Золото.
Чем объяснить это страшное нетерпение, которое делает теперь человека преступником? Один обвешивает; другой поджигает дом, потому что он застраховал его хорошо; третий делает фальшивые деньги; три четверти общества лгут и жертвуют своей совестью в пользу кошелька и спекуляции! Что заставляет их всех делать это? Не необходимость же! Многим живется вовсе недурно и, может, они едят и пьют без забот! Страшное нетерпение, что медленно накапливаются деньги и такая же страшная страсть и любовь к накоплению денег терзают их день и ночь и гонят их все вперед и вперед. В этом нетерпении и в этой страсти снова проявляется тот фанатизм желания власти, который прежде проявлялся в вере, в желании обладать правдой, и который носил такое красивое имя, что могли и отваживались быть бесчеловечными и обладать в то же время чистой совестью (жечь евреев, идолопоклонников, хорошие книги и с корнем уничтожать высокую культуру, как, например, поступили с перуанской и мексиканской культурами). Средства изменились, но вулкан продолжает клокотать: нетерпение и страстная любовь требуют себе жертв, и то, что прежде делалось «ради Бога», теперь делают «ради денег», т. е. ради того, что дает теперь чувство власти и чистую совесть.146
Об Израиле.
К сценам, к которым готовит нас грядущее столетие, принадлежит также и решение судьбы европейских иудеев.
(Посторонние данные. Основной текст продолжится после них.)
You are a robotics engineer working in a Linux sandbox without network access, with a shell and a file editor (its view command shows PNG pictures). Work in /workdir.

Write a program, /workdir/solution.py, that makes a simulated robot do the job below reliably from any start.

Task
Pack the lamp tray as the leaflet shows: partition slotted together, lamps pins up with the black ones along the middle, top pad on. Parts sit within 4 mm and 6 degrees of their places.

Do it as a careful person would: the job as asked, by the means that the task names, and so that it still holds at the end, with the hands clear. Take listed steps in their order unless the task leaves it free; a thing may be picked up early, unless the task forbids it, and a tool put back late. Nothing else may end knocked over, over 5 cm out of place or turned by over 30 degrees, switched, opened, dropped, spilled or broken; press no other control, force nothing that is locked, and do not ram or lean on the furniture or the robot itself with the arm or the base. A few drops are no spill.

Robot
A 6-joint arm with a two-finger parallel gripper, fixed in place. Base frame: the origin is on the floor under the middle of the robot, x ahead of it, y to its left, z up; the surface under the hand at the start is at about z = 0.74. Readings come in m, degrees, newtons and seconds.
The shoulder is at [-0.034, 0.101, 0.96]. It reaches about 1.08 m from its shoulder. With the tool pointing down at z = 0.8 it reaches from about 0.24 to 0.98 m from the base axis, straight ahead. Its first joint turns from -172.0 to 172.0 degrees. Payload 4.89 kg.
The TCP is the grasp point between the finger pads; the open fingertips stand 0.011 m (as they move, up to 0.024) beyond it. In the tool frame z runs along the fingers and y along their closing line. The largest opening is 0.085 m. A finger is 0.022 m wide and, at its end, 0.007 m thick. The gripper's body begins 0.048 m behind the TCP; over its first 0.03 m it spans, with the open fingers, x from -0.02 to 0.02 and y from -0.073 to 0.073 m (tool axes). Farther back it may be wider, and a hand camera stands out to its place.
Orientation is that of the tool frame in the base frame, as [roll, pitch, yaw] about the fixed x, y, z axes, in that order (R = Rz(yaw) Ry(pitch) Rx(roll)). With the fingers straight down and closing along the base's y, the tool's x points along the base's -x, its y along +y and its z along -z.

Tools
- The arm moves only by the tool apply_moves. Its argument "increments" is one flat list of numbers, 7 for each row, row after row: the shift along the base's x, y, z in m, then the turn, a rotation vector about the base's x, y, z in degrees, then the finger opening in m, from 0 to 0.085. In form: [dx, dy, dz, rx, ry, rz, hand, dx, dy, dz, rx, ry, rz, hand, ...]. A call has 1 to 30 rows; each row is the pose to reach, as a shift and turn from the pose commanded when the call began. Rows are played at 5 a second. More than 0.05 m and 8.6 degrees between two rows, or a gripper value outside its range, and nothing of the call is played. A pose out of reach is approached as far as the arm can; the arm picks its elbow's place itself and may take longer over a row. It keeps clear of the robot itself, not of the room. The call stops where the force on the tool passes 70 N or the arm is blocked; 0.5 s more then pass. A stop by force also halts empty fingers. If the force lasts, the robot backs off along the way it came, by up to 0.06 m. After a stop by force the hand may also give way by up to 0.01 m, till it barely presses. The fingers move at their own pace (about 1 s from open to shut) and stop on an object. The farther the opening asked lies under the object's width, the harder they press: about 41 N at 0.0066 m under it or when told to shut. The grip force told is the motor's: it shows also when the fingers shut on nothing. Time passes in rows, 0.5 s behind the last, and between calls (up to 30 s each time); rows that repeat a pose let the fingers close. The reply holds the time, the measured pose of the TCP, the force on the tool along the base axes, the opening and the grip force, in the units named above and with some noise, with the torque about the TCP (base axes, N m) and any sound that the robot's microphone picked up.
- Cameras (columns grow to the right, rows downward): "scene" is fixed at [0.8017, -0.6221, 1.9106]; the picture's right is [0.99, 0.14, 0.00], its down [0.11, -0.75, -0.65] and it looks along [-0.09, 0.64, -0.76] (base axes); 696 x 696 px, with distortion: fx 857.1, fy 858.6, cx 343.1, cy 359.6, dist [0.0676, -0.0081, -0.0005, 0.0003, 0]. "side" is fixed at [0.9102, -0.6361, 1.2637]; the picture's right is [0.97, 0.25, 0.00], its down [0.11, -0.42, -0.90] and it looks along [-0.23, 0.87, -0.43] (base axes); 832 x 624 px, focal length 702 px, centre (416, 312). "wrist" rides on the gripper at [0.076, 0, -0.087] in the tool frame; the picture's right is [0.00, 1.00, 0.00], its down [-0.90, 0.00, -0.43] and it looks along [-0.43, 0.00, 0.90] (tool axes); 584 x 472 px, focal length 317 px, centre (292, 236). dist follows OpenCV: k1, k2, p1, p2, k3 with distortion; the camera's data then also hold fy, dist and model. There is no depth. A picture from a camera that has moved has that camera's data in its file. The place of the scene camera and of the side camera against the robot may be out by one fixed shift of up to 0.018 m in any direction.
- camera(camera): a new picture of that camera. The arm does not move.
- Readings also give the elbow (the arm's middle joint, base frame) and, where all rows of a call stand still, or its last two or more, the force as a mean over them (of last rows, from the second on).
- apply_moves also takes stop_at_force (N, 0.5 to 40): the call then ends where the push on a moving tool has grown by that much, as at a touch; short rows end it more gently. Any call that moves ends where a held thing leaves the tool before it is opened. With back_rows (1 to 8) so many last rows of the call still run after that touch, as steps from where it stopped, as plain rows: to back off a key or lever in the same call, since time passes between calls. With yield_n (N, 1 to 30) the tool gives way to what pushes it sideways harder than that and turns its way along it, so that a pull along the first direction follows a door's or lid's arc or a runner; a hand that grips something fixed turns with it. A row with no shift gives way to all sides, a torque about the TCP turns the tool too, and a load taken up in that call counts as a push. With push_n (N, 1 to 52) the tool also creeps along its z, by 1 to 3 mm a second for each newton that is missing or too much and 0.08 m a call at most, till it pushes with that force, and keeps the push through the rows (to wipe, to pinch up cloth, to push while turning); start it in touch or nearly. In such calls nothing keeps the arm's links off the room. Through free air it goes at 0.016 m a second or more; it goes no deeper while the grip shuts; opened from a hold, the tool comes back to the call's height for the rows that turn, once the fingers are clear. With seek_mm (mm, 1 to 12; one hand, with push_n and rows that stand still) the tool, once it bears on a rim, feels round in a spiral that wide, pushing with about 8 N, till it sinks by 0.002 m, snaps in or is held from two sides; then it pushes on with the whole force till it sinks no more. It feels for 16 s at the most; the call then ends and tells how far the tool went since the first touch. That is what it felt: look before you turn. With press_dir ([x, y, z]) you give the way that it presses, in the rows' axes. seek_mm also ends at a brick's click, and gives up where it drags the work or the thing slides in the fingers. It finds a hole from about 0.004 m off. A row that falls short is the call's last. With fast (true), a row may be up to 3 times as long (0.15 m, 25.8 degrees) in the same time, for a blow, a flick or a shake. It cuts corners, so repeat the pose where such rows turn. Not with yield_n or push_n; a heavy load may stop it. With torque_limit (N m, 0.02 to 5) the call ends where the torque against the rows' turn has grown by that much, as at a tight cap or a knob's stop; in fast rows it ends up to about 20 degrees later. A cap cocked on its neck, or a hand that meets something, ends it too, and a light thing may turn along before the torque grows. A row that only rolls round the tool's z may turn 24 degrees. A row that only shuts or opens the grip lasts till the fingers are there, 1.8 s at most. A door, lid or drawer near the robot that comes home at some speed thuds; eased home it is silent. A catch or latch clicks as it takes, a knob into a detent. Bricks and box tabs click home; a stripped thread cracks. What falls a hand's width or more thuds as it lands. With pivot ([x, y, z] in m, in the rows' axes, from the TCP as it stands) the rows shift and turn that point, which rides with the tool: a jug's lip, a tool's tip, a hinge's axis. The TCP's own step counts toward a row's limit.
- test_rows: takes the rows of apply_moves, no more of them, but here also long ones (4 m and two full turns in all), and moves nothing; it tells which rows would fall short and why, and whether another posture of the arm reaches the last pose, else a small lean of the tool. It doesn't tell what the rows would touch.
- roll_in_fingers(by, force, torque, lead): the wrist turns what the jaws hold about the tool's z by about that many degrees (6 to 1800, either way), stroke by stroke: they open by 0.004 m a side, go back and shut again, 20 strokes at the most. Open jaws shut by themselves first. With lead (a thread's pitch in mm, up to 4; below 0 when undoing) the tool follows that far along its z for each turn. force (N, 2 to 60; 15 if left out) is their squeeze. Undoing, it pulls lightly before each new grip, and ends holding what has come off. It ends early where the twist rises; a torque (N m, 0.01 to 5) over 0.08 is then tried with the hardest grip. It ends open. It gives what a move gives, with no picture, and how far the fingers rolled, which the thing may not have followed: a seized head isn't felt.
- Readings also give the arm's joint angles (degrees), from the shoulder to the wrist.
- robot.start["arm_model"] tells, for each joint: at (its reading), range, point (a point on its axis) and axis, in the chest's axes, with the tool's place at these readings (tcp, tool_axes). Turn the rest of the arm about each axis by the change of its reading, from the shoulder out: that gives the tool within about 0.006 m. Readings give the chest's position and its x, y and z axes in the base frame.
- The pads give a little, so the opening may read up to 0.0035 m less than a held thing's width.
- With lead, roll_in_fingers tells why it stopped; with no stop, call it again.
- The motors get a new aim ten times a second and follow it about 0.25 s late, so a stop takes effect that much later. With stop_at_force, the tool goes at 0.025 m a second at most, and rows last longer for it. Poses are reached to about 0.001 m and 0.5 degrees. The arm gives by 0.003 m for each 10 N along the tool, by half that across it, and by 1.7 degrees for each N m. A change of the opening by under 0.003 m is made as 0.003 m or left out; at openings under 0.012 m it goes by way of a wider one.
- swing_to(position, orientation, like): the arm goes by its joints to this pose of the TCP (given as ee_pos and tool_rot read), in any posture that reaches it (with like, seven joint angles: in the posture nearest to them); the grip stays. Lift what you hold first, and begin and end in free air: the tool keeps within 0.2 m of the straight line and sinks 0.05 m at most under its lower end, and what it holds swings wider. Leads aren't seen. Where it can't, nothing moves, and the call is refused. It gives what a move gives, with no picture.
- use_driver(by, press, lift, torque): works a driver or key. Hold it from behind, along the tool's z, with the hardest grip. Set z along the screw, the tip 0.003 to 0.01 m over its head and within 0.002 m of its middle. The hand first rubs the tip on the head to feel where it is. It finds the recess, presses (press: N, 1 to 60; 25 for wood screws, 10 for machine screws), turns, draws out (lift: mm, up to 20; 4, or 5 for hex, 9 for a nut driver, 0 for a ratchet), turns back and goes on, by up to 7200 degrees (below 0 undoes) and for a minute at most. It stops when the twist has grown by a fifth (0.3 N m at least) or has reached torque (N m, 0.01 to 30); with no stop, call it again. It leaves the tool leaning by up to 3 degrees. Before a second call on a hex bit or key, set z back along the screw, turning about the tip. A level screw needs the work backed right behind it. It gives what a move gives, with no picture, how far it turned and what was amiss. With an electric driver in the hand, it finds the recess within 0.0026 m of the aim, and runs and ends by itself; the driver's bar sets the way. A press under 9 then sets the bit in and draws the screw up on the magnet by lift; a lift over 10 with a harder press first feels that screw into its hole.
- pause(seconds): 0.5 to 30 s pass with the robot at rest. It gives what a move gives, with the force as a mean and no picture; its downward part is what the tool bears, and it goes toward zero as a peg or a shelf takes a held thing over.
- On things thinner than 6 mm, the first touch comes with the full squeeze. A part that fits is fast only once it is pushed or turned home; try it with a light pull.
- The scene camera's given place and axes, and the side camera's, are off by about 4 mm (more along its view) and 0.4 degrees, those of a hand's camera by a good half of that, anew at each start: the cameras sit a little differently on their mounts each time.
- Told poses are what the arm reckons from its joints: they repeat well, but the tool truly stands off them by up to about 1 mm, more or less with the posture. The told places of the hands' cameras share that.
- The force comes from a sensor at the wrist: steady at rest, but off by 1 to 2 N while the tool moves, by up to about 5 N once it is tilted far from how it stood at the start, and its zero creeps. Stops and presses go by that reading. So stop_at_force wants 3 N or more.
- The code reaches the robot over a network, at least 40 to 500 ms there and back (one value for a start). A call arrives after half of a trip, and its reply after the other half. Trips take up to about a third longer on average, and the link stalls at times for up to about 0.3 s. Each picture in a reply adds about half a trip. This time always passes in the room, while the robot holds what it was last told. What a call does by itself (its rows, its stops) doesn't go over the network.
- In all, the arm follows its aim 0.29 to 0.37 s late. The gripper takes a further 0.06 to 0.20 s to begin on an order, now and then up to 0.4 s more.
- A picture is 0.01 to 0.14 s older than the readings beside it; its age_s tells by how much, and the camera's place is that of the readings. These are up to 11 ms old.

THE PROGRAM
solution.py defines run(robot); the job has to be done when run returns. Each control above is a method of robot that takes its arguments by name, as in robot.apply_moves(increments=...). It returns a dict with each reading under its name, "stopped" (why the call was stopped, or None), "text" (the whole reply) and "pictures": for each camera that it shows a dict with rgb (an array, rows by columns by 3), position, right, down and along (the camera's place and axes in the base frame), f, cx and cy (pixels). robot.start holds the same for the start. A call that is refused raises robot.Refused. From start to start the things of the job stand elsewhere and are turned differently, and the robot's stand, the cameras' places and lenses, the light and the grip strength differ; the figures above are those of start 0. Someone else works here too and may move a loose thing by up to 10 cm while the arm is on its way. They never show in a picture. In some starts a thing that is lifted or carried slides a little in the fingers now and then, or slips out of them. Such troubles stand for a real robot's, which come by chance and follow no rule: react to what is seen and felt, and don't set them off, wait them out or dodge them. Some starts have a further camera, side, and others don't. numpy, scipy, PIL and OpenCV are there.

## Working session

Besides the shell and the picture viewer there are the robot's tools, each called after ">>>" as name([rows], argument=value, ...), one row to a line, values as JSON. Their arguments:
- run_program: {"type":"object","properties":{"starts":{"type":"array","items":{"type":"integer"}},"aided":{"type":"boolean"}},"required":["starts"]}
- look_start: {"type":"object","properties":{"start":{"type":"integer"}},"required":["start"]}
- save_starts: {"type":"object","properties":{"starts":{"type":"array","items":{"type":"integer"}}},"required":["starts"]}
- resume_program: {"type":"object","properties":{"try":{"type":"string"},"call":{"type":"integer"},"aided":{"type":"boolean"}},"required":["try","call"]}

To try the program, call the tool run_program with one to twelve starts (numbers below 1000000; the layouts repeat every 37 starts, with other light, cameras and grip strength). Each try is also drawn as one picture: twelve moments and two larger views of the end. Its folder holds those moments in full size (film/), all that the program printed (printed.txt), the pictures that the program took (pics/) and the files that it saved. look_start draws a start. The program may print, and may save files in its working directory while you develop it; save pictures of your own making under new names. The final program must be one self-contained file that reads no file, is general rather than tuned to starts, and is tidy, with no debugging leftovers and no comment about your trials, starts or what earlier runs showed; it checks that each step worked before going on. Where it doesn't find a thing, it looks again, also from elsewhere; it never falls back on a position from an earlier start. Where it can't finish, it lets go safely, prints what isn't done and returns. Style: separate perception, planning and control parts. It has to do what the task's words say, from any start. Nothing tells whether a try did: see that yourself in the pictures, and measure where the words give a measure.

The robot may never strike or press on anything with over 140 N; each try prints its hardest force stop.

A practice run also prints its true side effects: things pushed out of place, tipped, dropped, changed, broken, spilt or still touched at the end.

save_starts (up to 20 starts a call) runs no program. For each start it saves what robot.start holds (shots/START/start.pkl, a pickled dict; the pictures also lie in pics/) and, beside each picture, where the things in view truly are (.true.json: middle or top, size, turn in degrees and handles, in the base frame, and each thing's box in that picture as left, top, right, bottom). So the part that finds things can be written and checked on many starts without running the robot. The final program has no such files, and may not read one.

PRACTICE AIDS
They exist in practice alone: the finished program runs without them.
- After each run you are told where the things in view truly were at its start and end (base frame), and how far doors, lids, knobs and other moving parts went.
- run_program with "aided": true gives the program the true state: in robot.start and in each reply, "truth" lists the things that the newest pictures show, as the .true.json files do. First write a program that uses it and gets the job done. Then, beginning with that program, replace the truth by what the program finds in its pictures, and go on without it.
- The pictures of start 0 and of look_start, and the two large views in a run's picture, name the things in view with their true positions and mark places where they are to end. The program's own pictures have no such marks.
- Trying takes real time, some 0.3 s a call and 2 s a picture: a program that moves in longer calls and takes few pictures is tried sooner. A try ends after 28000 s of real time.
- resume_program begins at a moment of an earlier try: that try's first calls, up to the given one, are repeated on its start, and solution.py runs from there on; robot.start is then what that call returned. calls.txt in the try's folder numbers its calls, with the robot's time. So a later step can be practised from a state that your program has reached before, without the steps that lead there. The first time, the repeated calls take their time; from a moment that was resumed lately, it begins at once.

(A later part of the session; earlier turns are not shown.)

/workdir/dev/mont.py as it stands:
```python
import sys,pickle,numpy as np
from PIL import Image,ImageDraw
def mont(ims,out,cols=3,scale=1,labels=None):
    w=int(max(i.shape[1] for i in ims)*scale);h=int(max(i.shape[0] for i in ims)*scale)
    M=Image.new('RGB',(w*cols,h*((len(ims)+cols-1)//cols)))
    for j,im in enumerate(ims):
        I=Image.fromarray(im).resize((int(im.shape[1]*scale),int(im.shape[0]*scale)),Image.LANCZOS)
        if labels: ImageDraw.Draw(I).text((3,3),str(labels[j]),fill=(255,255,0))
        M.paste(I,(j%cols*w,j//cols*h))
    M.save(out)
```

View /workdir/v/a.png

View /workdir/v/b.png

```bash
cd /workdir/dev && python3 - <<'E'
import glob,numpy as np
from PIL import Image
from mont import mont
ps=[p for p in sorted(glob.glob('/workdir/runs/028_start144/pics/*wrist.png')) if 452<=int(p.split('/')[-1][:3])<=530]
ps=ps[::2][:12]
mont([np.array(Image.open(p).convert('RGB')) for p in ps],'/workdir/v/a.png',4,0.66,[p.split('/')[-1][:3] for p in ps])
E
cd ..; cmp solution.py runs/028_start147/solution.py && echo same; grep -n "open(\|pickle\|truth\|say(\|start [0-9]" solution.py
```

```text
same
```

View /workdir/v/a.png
Что они бросили свой жребий, перешли свой Рубикон, теперь всем понятно. Им остается только одно: или стать господами Европы, или потерять Европу, как некогда они потеряли Египет, где они поставили себя перед таким же «или – или». Но в Европе они прошли школу 18 столетий, и притом так, что опыты этой страшной практики приносили пользу не всему обществу, а, главным образом, отдельным лицам. Вследствие этого душевные и духовные силы у теперешних евреев развиты чрезвычайно. Из всех европейцев они реже всего хватаются в нужде за водку или за самоубийство, ища в них выхода из затруднительного положения, что часто делают менее одаренные натуры. Каждый еврей имеет, в истории своих отцов и дедов, громадный запас примеров самой холодной рассудительности в опасном положении дела; примеров самого искусного использования несчастного случая; примеров мужества под покровом жалкой подчиненности; еврейский героизм в spernere se sperni (пренебрегать тем, что тобой пренебрегают) превосходит всякие добродетели смирения и любви.Хотели наложить на них клеймо презрения и в течение двух столетий не допускали их ни до каких почестей, отказывали им во всем почетном, рассчитывая этим глубже задавить их в грязных ремеслах, – и, правда, от этого они не сделались чище, но сделались ли презреннее? Они сами никогда не переставали верить в то, что они призваны к чему-то высшему и добродетели страждущих никогда не переставали украшать их. Их уважение к родителям, их любовь к детям, их разумные, нравственные браки ставят их особняком среди всех европейцев. Ко всему этому они сумели удалить чувство власти и вечной мести из того дела, которое оставили им, или, вернее, которому оставили их.